Useful Council of Europe documents:
- Guide to the human rights of Internet users
- Recommendation on Digital citizenship education
Resource person: Council of Europe project on on Digital Citizenship Education
Registration for working groups is closed.
7. EDC/HRE and the climate crisis
Climate crisis directly affects everybody everywhere: it destroys lands, ecosystems, affects food systems, harms humans and damages communities and pushes people to flee. A safe, clean, healthy and sustainable environment is integral to the full enjoyment of human rights, including the rights to life, health, food, water and sanitation. Climate change disproportionately affects the least vulnerable who have contributed less harm to the climate such as indigenous people and small island states but also children and young people who mobilised for taking climate actions - in the end they will suffer more, worse and longer for the damage being done to the climate today. The urgency of this crisis has exposed weaknesses of democratic systems: measures required to address the crisis are unpopular and therefore seldom prioritised. Education is important, but slow as a response. Isn’t it?
Guiding questions:
- How to include issues related to climate change in human rights education? How to practise what we preach about the impact of climate change? How to tackle climate change denial in HRE?
- Can human rights education be part of rapid and emergency measures?
Resource person:
Registration for working groups is closed.

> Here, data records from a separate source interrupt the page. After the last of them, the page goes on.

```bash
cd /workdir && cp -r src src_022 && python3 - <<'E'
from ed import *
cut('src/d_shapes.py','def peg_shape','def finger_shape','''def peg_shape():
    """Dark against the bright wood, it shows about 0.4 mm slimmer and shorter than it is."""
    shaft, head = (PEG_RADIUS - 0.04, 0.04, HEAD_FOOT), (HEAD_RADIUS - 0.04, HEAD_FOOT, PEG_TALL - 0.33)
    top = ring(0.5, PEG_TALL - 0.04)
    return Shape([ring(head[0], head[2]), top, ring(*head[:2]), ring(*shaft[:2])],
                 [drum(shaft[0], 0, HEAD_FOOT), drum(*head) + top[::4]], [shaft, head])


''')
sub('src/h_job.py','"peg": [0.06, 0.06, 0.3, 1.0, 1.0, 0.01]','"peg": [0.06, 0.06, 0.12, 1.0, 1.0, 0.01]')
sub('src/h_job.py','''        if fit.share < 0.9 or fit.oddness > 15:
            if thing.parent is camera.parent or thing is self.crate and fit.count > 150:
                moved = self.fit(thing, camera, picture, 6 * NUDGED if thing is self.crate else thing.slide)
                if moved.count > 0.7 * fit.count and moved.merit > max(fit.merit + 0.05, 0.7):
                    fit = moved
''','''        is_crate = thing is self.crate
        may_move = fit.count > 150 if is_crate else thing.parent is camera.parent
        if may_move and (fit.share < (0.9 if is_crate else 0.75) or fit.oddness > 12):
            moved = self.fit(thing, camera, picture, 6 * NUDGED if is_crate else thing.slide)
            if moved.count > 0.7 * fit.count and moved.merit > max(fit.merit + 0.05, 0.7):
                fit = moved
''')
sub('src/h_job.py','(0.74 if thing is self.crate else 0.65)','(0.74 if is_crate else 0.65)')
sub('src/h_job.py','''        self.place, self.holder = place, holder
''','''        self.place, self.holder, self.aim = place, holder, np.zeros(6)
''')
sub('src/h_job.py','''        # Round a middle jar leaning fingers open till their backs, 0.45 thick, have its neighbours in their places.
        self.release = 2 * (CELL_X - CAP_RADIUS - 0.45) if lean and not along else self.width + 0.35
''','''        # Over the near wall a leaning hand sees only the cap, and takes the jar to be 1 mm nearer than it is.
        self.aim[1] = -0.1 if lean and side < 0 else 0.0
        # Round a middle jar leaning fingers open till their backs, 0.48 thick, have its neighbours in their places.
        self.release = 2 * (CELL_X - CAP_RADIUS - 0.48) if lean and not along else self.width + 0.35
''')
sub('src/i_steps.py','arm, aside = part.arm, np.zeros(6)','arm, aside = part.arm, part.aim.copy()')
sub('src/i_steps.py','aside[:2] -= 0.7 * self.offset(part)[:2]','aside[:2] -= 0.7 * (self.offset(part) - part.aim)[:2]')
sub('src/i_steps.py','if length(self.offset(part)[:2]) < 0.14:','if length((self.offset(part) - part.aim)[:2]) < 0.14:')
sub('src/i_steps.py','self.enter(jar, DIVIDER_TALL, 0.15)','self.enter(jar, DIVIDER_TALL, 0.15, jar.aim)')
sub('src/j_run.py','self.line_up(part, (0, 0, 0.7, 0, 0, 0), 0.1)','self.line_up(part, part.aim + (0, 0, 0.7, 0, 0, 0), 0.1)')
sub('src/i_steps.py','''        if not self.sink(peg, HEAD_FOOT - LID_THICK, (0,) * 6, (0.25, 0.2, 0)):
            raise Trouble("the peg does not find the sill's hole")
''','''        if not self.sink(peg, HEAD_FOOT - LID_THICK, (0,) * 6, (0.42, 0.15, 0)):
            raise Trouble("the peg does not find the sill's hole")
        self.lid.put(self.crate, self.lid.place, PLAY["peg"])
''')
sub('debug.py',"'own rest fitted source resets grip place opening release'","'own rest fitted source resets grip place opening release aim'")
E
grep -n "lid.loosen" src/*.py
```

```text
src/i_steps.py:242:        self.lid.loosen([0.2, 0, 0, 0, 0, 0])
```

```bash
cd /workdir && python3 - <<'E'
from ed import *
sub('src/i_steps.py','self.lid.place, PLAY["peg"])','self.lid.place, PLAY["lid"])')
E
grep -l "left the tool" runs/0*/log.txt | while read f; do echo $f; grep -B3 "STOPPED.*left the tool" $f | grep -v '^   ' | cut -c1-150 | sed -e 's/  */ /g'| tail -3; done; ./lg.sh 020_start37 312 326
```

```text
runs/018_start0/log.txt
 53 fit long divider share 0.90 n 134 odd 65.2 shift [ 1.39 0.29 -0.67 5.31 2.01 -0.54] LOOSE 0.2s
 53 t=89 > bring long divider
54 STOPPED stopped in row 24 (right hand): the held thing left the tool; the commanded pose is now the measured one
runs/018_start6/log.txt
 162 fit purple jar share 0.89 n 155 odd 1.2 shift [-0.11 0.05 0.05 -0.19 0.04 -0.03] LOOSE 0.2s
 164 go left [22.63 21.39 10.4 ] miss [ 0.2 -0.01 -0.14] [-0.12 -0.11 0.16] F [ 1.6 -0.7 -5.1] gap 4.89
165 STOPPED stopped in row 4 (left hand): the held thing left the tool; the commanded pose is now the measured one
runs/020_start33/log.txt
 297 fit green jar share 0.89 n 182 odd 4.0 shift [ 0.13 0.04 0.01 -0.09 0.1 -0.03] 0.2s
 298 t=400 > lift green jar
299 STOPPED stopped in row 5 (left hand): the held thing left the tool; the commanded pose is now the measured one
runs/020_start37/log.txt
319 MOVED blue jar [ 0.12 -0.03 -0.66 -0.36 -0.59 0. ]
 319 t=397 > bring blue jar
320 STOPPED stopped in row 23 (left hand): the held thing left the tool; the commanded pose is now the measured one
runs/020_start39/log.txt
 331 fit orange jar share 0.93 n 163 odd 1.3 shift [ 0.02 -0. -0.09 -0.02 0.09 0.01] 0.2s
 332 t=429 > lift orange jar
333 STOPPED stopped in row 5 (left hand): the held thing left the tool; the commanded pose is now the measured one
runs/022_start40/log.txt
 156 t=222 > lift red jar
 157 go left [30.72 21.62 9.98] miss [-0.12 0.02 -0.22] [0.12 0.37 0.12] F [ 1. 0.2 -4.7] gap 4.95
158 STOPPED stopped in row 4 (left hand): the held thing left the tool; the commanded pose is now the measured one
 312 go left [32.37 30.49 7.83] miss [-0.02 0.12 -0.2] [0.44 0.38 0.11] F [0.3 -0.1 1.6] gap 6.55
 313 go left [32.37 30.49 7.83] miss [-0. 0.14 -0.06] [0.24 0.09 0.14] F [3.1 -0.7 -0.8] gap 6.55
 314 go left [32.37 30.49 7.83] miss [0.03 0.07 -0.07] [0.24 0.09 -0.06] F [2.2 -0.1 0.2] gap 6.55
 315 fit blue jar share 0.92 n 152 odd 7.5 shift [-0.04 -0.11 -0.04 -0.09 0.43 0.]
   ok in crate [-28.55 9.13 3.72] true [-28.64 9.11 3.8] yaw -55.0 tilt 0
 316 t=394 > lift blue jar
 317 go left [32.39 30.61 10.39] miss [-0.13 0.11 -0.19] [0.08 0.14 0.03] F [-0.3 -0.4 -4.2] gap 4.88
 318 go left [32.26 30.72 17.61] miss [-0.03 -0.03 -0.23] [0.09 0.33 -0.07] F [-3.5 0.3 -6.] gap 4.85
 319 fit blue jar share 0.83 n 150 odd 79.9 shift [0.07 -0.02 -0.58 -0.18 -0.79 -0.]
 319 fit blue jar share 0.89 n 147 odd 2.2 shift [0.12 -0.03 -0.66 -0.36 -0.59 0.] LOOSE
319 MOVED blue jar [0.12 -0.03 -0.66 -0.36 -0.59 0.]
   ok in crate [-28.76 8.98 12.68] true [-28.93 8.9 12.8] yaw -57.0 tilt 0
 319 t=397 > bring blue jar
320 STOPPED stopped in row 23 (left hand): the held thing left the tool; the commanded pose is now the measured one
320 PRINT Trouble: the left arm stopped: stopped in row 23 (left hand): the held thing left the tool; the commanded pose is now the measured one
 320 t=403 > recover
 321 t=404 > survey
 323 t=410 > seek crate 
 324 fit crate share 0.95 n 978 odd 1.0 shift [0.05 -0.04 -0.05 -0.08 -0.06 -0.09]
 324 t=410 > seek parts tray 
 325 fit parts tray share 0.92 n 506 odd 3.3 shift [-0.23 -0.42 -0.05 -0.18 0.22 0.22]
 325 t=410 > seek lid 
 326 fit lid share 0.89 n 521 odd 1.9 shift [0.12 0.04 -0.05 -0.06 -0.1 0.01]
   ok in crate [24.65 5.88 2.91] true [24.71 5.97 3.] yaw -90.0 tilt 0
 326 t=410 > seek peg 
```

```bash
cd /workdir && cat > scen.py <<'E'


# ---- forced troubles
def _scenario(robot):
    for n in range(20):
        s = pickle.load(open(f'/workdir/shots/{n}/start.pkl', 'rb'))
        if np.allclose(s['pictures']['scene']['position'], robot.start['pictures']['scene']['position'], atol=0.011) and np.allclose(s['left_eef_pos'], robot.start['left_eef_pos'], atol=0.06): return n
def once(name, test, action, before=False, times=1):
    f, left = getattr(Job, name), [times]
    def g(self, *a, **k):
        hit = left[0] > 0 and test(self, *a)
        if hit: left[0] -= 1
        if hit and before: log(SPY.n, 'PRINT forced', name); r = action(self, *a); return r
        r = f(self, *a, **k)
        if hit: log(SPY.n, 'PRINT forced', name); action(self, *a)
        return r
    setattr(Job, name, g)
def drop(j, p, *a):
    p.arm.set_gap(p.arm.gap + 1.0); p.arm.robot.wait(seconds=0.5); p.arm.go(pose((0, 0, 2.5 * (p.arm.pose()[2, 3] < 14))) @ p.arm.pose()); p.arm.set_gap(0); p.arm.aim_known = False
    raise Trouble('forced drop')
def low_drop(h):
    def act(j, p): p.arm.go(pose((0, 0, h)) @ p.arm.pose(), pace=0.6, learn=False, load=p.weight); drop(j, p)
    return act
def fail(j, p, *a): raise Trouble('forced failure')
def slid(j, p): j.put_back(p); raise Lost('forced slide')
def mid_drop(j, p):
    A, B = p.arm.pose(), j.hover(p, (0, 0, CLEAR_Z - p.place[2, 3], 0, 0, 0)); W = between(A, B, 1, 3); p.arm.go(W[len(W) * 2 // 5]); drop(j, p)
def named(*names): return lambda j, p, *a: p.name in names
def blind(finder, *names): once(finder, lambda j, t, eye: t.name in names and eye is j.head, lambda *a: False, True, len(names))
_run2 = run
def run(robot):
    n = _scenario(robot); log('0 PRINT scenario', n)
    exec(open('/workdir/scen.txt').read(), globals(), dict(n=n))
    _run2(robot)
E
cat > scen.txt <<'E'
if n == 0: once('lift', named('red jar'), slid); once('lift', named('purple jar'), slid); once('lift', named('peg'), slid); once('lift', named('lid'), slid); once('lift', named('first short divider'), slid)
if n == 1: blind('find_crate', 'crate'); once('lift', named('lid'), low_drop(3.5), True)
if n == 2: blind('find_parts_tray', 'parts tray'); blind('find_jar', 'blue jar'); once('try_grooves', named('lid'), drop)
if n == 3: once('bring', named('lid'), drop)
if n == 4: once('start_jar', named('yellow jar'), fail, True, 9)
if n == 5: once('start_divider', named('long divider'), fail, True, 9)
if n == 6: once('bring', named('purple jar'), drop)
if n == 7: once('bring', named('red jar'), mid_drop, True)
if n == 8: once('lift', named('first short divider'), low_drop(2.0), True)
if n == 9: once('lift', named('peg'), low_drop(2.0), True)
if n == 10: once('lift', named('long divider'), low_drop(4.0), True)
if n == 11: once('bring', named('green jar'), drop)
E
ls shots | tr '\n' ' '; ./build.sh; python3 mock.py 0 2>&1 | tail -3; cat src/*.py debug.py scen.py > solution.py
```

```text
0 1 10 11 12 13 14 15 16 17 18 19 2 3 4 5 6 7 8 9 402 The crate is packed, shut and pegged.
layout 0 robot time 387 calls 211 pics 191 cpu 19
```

8. Including migration and refugee issues
Refugees and migrants move across borders fleeing conflict, war, persecution, poverty and climate change or responding to labour and skill shortages and demographic changes and seeking better opportunities elsewhere. The response from the states related to accepting migrants and refugees differ - some are more open than the other, some follow international law and some don’t. The deterioration of human rights of migrants and refugees across Europe in the last decade is probably the most alarming indicator of the attack on universal human rights because of the “normalisation” of discrimination, violence and brutality against human beings in need. This also results in migrants and refugees being prevented from accessing and exercising their right to human rights education.
Guiding questions:
- How to respond in human rights education to the challenges and violations of the human rights of refugees and migrants? Is it better to ignore it or to include it?
- How to deal with the strong contrasts or open contradiction between international commitments and social realities?
- How can human rights education respond to, or integrate, these challenges?
Useful Council of Europe documents:
- ECRI General Policy Recommendation N°16 on safeguarding irregularly present migrants from discrimination
Facilitator: Natalia Chardymova
Resource person: Razan Damlakhi, VYRE
Rapporteur: Bernard Maud
Registration for working groups is closed.
9. Mainstreaming EDC/HRE in youth policy and youth work
The Council of Europe Human Rights Education Youth Programme was launched in 2000 with the aim to mainstream human rights education in youth policy and practice. In order to make it a reality, the Council of Europe developed educational tools that can be used directly with young people (Compass, Compasito, Gender Matters, Bookmarks), supported the implementation of Compass tational and regional Training courses, and developed a Charter on EDC/HRE. Human rights education is increasingly visible in youth programmes and projects, but much less so in policies. This puts at risk the sustainability of the efforts for rights-based approaches to youth work, including the right to human rights education. How can we guarantee that human rights education has an important place in youth policies aims and approaches?
Guiding questions:
- Is mainstreaming human rights education in youth policy a reality or an aim?
- What examples of mainstreaming HRE do you know? How effective are they?
- What should be done to secure that nonformal education and youth, often carried out in precarious conditions, integrates human rights education as a medium and long-term process?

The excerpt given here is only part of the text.